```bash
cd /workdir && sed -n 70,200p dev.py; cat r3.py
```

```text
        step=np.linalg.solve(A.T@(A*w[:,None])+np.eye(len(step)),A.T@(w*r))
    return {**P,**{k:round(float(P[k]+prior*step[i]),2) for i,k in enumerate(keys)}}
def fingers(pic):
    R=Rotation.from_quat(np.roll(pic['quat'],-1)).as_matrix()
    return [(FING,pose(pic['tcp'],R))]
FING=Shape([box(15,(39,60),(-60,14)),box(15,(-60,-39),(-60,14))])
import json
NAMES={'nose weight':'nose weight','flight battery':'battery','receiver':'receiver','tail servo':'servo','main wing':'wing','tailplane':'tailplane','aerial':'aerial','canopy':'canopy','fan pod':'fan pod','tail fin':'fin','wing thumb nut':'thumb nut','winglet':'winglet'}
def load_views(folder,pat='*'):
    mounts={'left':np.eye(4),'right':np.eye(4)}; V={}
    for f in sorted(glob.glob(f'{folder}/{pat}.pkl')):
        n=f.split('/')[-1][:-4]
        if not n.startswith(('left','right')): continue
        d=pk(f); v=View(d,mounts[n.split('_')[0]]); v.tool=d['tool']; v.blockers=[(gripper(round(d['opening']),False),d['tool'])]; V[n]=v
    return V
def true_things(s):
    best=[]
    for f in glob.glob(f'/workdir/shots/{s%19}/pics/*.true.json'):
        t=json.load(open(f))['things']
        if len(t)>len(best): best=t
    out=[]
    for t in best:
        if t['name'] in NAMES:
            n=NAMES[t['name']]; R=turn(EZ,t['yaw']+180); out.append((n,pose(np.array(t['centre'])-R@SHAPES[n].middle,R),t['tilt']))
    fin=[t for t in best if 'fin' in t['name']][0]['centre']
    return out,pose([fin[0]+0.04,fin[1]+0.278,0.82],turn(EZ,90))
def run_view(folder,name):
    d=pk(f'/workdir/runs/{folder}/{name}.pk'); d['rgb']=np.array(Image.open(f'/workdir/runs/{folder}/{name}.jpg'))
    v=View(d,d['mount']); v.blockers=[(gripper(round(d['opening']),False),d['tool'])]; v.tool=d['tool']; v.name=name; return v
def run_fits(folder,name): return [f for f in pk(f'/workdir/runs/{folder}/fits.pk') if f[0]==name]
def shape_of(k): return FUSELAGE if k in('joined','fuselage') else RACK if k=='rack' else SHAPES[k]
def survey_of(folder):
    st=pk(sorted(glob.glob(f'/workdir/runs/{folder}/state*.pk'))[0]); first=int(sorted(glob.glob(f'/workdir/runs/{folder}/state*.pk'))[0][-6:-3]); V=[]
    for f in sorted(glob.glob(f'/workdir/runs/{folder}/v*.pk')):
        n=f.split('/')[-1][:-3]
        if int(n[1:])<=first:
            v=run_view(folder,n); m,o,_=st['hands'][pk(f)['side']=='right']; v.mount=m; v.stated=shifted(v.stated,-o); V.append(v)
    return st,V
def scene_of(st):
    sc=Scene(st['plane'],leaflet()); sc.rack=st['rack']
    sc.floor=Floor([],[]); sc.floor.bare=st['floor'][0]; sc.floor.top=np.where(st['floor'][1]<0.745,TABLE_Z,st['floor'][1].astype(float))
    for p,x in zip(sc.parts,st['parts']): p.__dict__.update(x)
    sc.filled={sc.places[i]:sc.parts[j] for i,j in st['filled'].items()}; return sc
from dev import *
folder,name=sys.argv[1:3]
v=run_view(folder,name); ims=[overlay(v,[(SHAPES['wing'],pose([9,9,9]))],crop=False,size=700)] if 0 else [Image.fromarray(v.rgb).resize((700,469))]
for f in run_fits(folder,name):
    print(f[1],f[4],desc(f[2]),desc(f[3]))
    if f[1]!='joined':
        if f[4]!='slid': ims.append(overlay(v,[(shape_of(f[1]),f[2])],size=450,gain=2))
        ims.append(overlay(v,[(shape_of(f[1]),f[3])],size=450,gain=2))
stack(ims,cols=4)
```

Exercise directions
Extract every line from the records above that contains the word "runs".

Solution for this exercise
    d=pk(f'/workdir/runs/{folder}/{name}.pk'); d['rgb']=np.array(Image.open(f'/workdir/runs/{folder}/{name}.jpg'))
def run_fits(folder,name): return [f for f in pk(f'/workdir/runs/{folder}/fits.pk') if f[0]==name]
    st=pk(sorted(glob.glob(f'/workdir/runs/{folder}/state*.pk'))[0]); first=int(sorted(glob.glob(f'/workdir/runs/{folder}/state*.pk'))[0][-6:-3]); V=[]
    for f in sorted(glob.glob(f'/workdir/runs/{folder}/v*.pk')):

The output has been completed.